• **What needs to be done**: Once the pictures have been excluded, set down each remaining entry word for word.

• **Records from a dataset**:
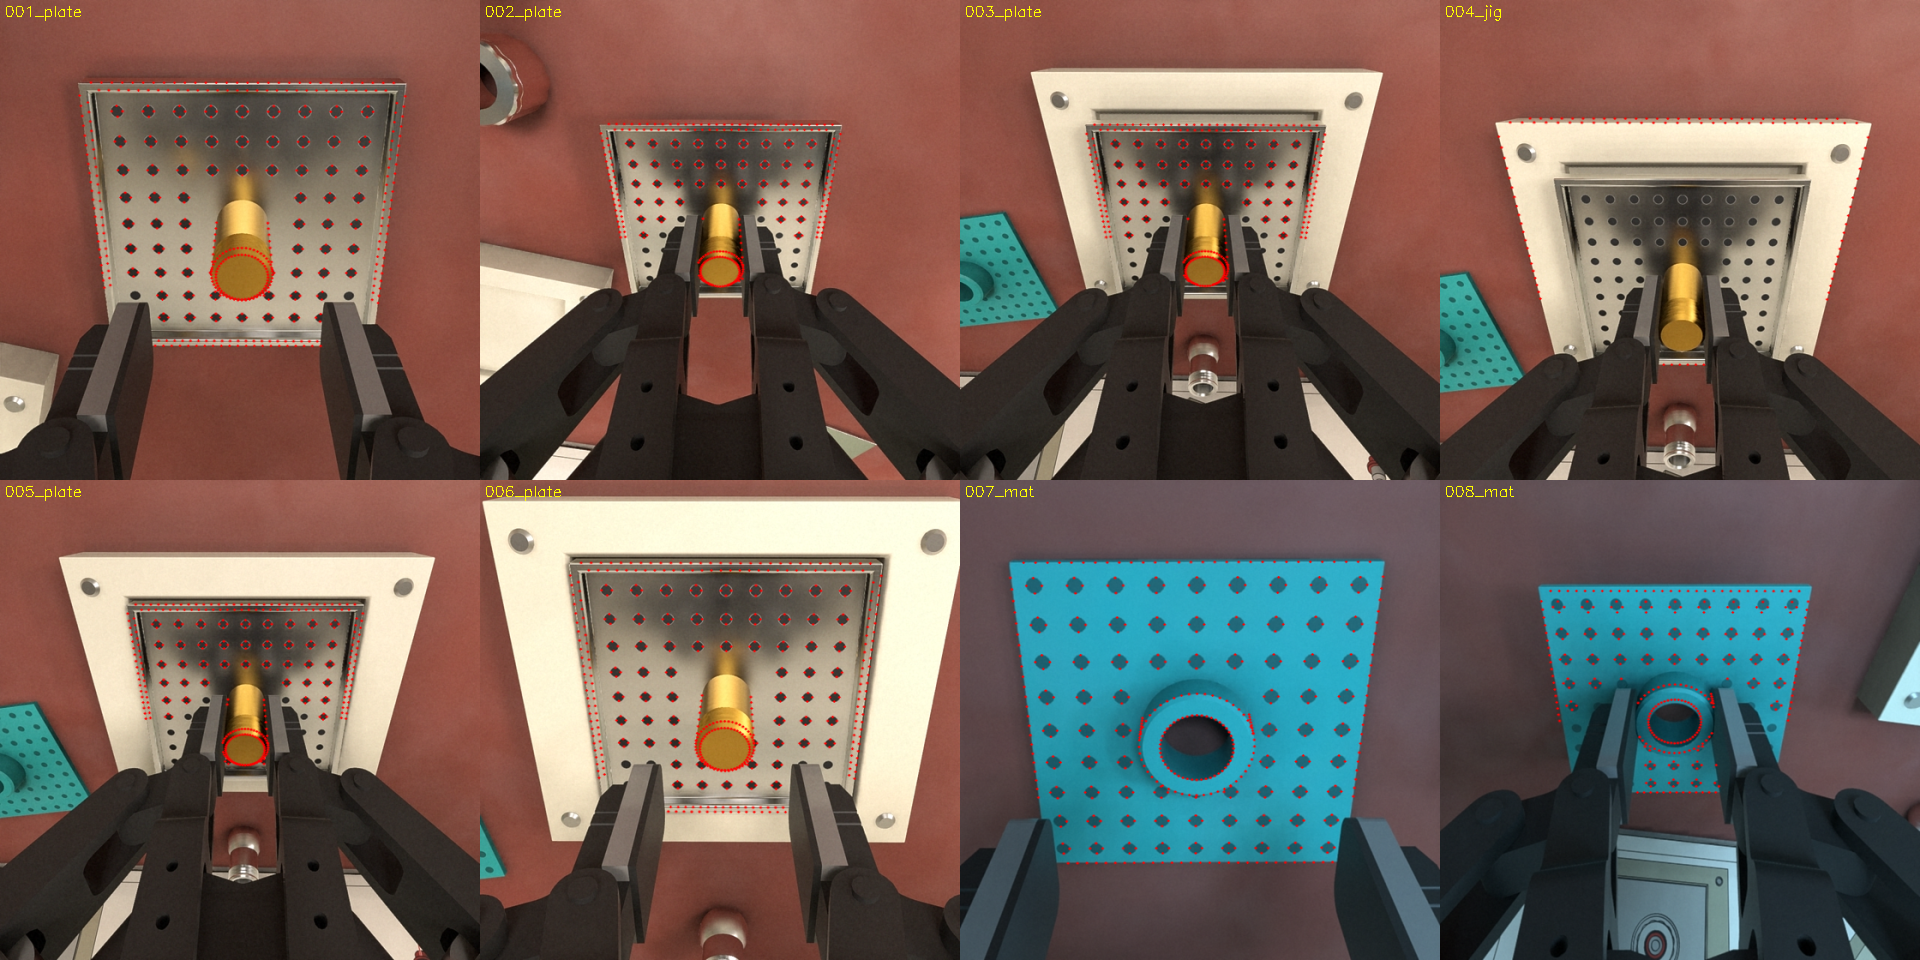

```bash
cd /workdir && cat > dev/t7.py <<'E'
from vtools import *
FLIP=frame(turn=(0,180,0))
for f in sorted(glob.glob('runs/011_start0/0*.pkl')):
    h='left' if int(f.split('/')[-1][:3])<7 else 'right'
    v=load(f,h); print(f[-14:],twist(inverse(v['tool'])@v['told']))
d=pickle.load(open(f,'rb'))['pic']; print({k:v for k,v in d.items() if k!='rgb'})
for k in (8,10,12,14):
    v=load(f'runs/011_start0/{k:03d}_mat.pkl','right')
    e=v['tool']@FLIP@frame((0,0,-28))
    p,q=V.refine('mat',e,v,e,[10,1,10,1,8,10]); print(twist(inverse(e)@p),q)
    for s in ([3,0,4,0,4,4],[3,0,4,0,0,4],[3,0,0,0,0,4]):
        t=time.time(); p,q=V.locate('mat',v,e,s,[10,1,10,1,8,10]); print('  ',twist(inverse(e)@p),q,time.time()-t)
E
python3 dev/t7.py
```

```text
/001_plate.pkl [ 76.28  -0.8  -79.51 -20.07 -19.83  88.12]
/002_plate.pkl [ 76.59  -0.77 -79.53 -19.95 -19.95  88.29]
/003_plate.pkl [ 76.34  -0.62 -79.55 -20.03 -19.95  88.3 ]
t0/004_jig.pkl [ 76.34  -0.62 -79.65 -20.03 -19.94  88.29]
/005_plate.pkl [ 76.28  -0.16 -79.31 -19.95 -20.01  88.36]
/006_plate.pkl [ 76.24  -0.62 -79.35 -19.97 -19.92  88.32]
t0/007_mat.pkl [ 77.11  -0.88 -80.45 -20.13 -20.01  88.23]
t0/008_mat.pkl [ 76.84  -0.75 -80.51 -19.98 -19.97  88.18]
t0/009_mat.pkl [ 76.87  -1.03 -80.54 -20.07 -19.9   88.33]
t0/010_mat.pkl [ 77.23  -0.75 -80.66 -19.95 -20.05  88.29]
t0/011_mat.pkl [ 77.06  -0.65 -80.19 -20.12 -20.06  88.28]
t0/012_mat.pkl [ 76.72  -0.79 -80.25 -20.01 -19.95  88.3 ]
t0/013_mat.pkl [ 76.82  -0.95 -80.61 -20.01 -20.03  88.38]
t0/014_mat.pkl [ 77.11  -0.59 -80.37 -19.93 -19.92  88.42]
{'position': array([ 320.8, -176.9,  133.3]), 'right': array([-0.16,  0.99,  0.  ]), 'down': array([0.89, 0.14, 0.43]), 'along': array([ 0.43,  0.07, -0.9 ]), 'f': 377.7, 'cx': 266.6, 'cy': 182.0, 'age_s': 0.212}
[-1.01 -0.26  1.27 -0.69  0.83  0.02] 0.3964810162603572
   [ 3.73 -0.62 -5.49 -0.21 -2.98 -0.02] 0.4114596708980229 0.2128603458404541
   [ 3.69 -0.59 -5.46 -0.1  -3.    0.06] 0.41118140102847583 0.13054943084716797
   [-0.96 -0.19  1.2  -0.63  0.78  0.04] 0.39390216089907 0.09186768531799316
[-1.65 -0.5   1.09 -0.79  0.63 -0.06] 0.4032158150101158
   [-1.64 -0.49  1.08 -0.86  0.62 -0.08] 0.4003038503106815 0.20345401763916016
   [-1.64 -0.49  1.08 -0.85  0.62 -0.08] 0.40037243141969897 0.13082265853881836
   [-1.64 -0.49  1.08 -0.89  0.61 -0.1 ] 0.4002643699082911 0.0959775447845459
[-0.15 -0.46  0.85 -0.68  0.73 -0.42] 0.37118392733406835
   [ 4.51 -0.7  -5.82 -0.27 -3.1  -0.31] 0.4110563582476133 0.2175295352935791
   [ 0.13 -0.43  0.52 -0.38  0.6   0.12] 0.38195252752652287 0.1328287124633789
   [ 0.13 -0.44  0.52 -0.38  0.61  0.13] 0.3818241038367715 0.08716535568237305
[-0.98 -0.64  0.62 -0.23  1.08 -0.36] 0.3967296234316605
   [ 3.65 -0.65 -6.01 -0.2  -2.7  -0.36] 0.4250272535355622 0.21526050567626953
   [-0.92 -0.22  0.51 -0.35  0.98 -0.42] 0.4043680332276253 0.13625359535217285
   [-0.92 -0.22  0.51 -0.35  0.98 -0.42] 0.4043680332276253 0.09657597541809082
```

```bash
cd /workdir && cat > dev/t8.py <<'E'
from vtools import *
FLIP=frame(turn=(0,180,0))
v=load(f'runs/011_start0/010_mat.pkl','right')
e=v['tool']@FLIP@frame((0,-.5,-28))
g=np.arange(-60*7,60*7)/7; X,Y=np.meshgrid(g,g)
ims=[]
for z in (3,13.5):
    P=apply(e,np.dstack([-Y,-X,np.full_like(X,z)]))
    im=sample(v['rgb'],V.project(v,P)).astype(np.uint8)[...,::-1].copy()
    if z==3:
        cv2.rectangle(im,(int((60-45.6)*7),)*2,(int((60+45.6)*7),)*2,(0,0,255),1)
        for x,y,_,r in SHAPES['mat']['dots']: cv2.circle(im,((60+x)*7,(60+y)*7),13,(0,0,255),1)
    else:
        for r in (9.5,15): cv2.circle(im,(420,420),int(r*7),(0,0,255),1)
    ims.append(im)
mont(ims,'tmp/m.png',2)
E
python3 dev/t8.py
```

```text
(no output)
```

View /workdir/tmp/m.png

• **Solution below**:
```bash
cd /workdir && cat > dev/t7.py <<'E'
from vtools import *
FLIP=frame(turn=(0,180,0))
for f in sorted(glob.glob('runs/011_start0/0*.pkl')):
    h='left' if int(f.split('/')[-1][:3])<7 else 'right'
    v=load(f,h); print(f[-14:],twist(inverse(v['tool'])@v['told']))
d=pickle.load(open(f,'rb'))['pic']; print({k:v for k,v in d.items() if k!='rgb'})
for k in (8,10,12,14):
    v=load(f'runs/011_start0/{k:03d}_mat.pkl','right')
    e=v['tool']@FLIP@frame((0,0,-28))
    p,q=V.refine('mat',e,v,e,[10,1,10,1,8,10]); print(twist(inverse(e)@p),q)
    for s in ([3,0,4,0,4,4],[3,0,4,0,0,4],[3,0,0,0,0,4]):
        t=time.time(); p,q=V.locate('mat',v,e,s,[10,1,10,1,8,10]); print('  ',twist(inverse(e)@p),q,time.time()-t)
E
python3 dev/t7.py
```

```text
/001_plate.pkl [ 76.28  -0.8  -79.51 -20.07 -19.83  88.12]
/002_plate.pkl [ 76.59  -0.77 -79.53 -19.95 -19.95  88.29]
/003_plate.pkl [ 76.34  -0.62 -79.55 -20.03 -19.95  88.3 ]
t0/004_jig.pkl [ 76.34  -0.62 -79.65 -20.03 -19.94  88.29]
/005_plate.pkl [ 76.28  -0.16 -79.31 -19.95 -20.01  88.36]
/006_plate.pkl [ 76.24  -0.62 -79.35 -19.97 -19.92  88.32]
t0/007_mat.pkl [ 77.11  -0.88 -80.45 -20.13 -20.01  88.23]
t0/008_mat.pkl [ 76.84  -0.75 -80.51 -19.98 -19.97  88.18]
t0/009_mat.pkl [ 76.87  -1.03 -80.54 -20.07 -19.9   88.33]
t0/010_mat.pkl [ 77.23  -0.75 -80.66 -19.95 -20.05  88.29]
t0/011_mat.pkl [ 77.06  -0.65 -80.19 -20.12 -20.06  88.28]
t0/012_mat.pkl [ 76.72  -0.79 -80.25 -20.01 -19.95  88.3 ]
t0/013_mat.pkl [ 76.82  -0.95 -80.61 -20.01 -20.03  88.38]
t0/014_mat.pkl [ 77.11  -0.59 -80.37 -19.93 -19.92  88.42]
{'position': array([ 320.8, -176.9,  133.3]), 'right': array([-0.16,  0.99,  0.  ]), 'down': array([0.89, 0.14, 0.43]), 'along': array([ 0.43,  0.07, -0.9 ]), 'f': 377.7, 'cx': 266.6, 'cy': 182.0, 'age_s': 0.212}
[-1.01 -0.26  1.27 -0.69  0.83  0.02] 0.3964810162603572
   [ 3.73 -0.62 -5.49 -0.21 -2.98 -0.02] 0.4114596708980229 0.2128603458404541
   [ 3.69 -0.59 -5.46 -0.1  -3.    0.06] 0.41118140102847583 0.13054943084716797
   [-0.96 -0.19  1.2  -0.63  0.78  0.04] 0.39390216089907 0.09186768531799316
[-1.65 -0.5   1.09 -0.79  0.63 -0.06] 0.4032158150101158
   [-1.64 -0.49  1.08 -0.86  0.62 -0.08] 0.4003038503106815 0.20345401763916016
   [-1.64 -0.49  1.08 -0.85  0.62 -0.08] 0.40037243141969897 0.13082265853881836
   [-1.64 -0.49  1.08 -0.89  0.61 -0.1 ] 0.4002643699082911 0.0959775447845459
[-0.15 -0.46  0.85 -0.68  0.73 -0.42] 0.37118392733406835
   [ 4.51 -0.7  -5.82 -0.27 -3.1  -0.31] 0.4110563582476133 0.2175295352935791
   [ 0.13 -0.43  0.52 -0.38  0.6   0.12] 0.38195252752652287 0.1328287124633789
   [ 0.13 -0.44  0.52 -0.38  0.61  0.13] 0.3818241038367715 0.08716535568237305
[-0.98 -0.64  0.62 -0.23  1.08 -0.36] 0.3967296234316605
   [ 3.65 -0.65 -6.01 -0.2  -2.7  -0.36] 0.4250272535355622 0.21526050567626953
   [-0.92 -0.22  0.51 -0.35  0.98 -0.42] 0.4043680332276253 0.13625359535217285
   [-0.92 -0.22  0.51 -0.35  0.98 -0.42] 0.4043680332276253 0.09657597541809082
```

```bash
cd /workdir && cat > dev/t8.py <<'E'
from vtools import *
FLIP=frame(turn=(0,180,0))
v=load(f'runs/011_start0/010_mat.pkl','right')
e=v['tool']@FLIP@frame((0,-.5,-28))
g=np.arange(-60*7,60*7)/7; X,Y=np.meshgrid(g,g)
ims=[]
for z in (3,13.5):
    P=apply(e,np.dstack([-Y,-X,np.full_like(X,z)]))
    im=sample(v['rgb'],V.project(v,P)).astype(np.uint8)[...,::-1].copy()
    if z==3:
        cv2.rectangle(im,(int((60-45.6)*7),)*2,(int((60+45.6)*7),)*2,(0,0,255),1)
        for x,y,_,r in SHAPES['mat']['dots']: cv2.circle(im,((60+x)*7,(60+y)*7),13,(0,0,255),1)
    else:
        for r in (9.5,15): cv2.circle(im,(420,420),int(r*7),(0,0,255),1)
    ims.append(im)
mont(ims,'tmp/m.png',2)
E
python3 dev/t8.py
```

```text
(no output)
```

View /workdir/tmp/m.png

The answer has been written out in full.